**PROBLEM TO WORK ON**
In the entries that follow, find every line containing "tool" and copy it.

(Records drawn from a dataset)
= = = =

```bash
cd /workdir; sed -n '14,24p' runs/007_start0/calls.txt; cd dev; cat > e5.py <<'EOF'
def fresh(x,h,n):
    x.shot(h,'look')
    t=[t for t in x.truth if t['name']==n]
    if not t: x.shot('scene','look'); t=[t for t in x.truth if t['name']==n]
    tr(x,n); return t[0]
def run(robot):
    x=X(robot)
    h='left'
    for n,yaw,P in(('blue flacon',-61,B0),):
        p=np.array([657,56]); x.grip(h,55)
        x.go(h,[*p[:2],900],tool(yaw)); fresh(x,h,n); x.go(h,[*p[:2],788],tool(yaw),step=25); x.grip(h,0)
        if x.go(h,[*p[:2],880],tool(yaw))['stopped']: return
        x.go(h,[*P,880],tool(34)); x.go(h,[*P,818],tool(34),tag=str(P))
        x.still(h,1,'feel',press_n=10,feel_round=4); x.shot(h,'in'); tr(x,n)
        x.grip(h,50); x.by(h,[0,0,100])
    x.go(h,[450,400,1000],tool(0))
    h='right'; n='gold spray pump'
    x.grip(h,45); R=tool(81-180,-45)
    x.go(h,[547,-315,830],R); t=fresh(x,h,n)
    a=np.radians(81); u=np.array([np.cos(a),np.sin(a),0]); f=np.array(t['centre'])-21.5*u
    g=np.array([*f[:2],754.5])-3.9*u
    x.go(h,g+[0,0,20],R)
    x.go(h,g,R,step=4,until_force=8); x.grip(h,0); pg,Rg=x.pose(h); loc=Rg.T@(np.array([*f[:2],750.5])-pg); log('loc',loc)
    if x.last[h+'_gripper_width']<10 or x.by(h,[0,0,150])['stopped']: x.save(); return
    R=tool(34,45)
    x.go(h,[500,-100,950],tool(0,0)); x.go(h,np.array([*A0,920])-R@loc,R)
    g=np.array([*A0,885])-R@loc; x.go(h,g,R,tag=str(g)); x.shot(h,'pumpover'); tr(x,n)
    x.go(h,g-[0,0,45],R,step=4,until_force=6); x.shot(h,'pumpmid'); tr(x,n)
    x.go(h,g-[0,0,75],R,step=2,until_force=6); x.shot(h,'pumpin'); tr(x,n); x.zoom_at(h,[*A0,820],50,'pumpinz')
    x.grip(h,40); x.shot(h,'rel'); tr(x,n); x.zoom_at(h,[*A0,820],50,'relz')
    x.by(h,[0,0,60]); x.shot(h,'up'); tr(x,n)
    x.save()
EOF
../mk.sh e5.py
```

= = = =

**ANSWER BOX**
        x.go(h,[*p[:2],900],tool(yaw)); fresh(x,h,n); x.go(h,[*p[:2],788],tool(yaw),step=25); x.grip(h,0)
        if x.go(h,[*p[:2],880],tool(yaw))['stopped']: return
        x.go(h,[*P,880],tool(34)); x.go(h,[*P,818],tool(34),tag=str(P))
    x.go(h,[450,400,1000],tool(0))
    x.grip(h,45); R=tool(81-180,-45)
    R=tool(34,45)
    x.go(h,[500,-100,950],tool(0,0)); x.go(h,np.array([*A0,920])-R@loc,R)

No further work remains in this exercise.